The Woman Who Smashed Codes: A True Story of Love, Spies, and the Unlikely Heroine who Outwitted America's Enemies by Jason Fagone
My rating: 5 of 5 stars
I think anyone interested in cryptography and romance would like this book. It was a fun read to follow the adventures of Elizebeth Friedman, and how she became a code breaker. The beginning of the book described a research facility, and it made me think of what the Media Lab would have been like in the 1910s. The book is also about the love between two scientists, and how they developed their scientific principles together. I enjoyed decrypting the secret messages they shared. Although I was familiar with a lot of the ciphers discussed, it was great to hear about how they were solved given the resources they had at the time. I learned a lot of details about what went on in South America during WWII and also about how the FBI and CIA were formed.

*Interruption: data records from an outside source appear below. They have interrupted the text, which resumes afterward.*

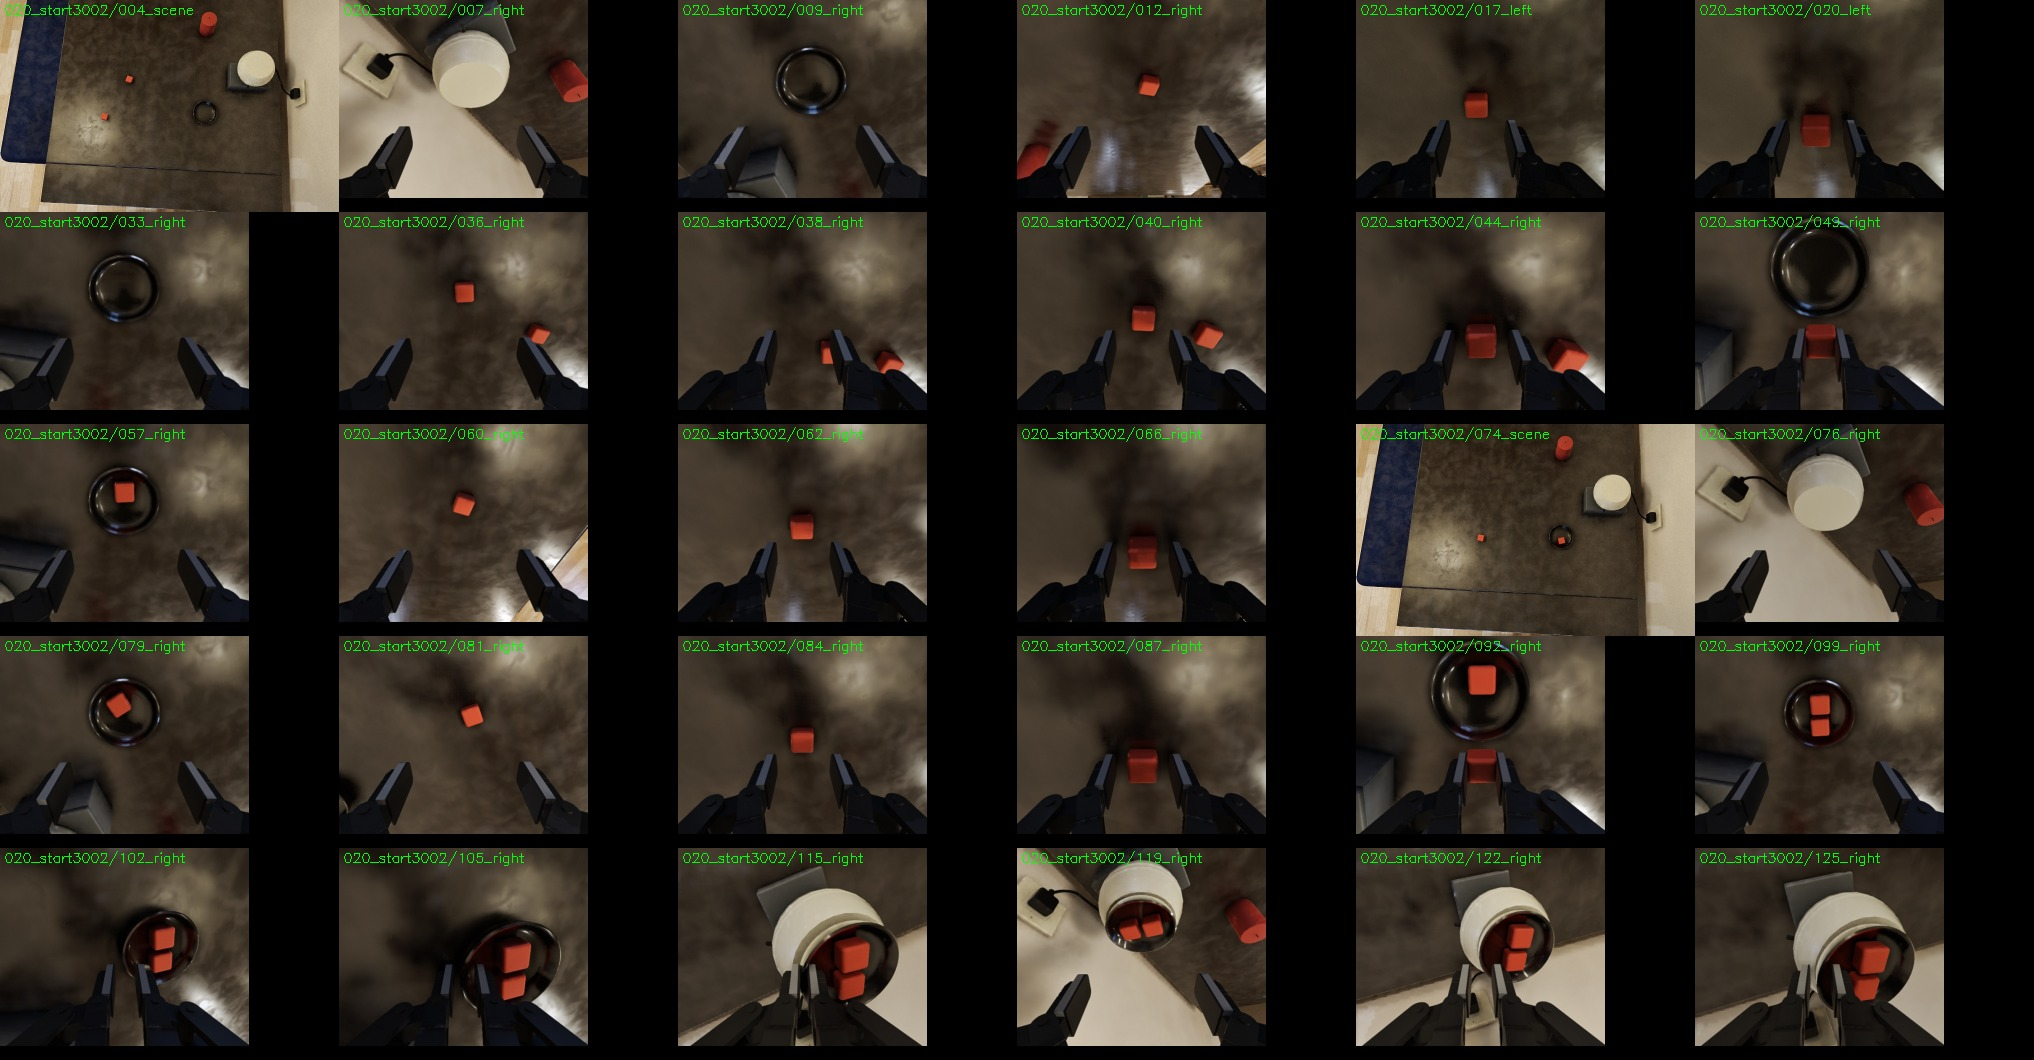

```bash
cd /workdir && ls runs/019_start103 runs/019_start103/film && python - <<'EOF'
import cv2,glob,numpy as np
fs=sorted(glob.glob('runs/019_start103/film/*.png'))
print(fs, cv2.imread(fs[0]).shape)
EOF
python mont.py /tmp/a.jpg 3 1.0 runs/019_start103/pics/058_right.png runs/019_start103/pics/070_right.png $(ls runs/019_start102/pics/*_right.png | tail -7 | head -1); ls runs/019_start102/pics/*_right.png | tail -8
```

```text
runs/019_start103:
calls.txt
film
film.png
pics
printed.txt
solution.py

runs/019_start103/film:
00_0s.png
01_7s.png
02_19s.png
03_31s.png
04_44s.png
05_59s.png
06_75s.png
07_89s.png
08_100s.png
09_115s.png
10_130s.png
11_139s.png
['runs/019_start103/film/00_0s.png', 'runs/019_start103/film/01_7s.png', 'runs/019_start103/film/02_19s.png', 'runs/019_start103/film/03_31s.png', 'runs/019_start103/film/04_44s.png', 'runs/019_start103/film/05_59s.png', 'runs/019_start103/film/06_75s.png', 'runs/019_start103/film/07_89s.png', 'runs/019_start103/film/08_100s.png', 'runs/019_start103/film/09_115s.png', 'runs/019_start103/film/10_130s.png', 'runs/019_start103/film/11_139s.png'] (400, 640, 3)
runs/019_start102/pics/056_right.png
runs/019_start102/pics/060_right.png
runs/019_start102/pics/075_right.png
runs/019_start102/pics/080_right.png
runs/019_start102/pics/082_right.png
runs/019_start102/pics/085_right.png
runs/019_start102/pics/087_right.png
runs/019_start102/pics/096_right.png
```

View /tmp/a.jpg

Although the book makes a big deal about ESF not getting any credit for her part in the war, I think it was understandable given the chauvinsitic standards of her day and the need for secrecy of the methods during that time. I would hope that now that changed social standards and lessened need for secrecy would help us remember this important person.
Other things I learned, indirectly, are that love is all you need. For many years before and after they left their government jobs, she and her husband worked on their craft together. Being together helped them further their research and stand strong against those who aimed to use them. ESF was much more sensitive to that than her husband WFF, and I think that is one reason why WFF was a bit more unstable. ESF saw her role as a supporter and not as the only person who could do the job, making her take very different choices that I think made her happier in the end. They both did a lot of impressive work, but ESF was more able to walk away, to protect herself and her family.

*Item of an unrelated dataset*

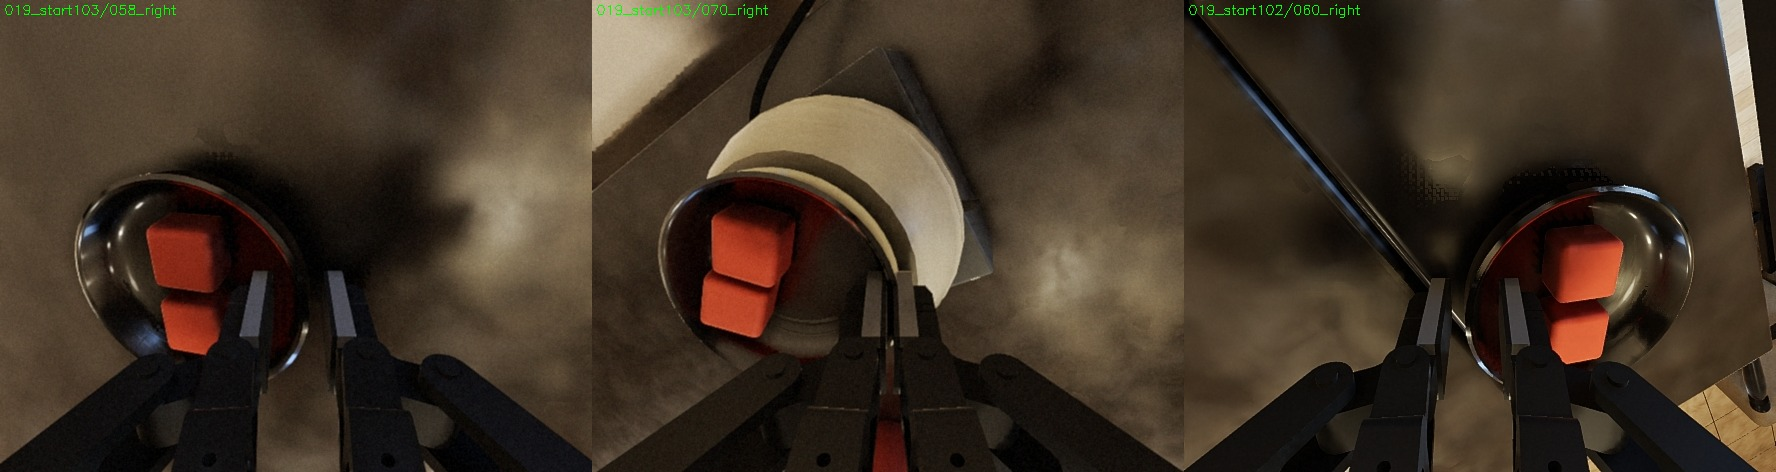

It was good to read about people who were upstanding people doing the right thing, by being honest and modest in their work. They were always helpful to the people who needed them (their country, political rivals), didn't oversell their talents, and simply wanted to work. They were sensitive to others feelings -- they published their scientific treatise debunking the Baconian ciphers in Shakespeare only after the people who would be hurt by their document were long gone. I would totally recommend reading this book to get a sense of how principled academics behave compared to the self-aggrandizing promoters of research work. "Scientific results are reproducible using known methods to solve a problem." Above all, I loved that they enjoyed their work and each other so much. Its always wonderful to read about collaborators who help each other go further.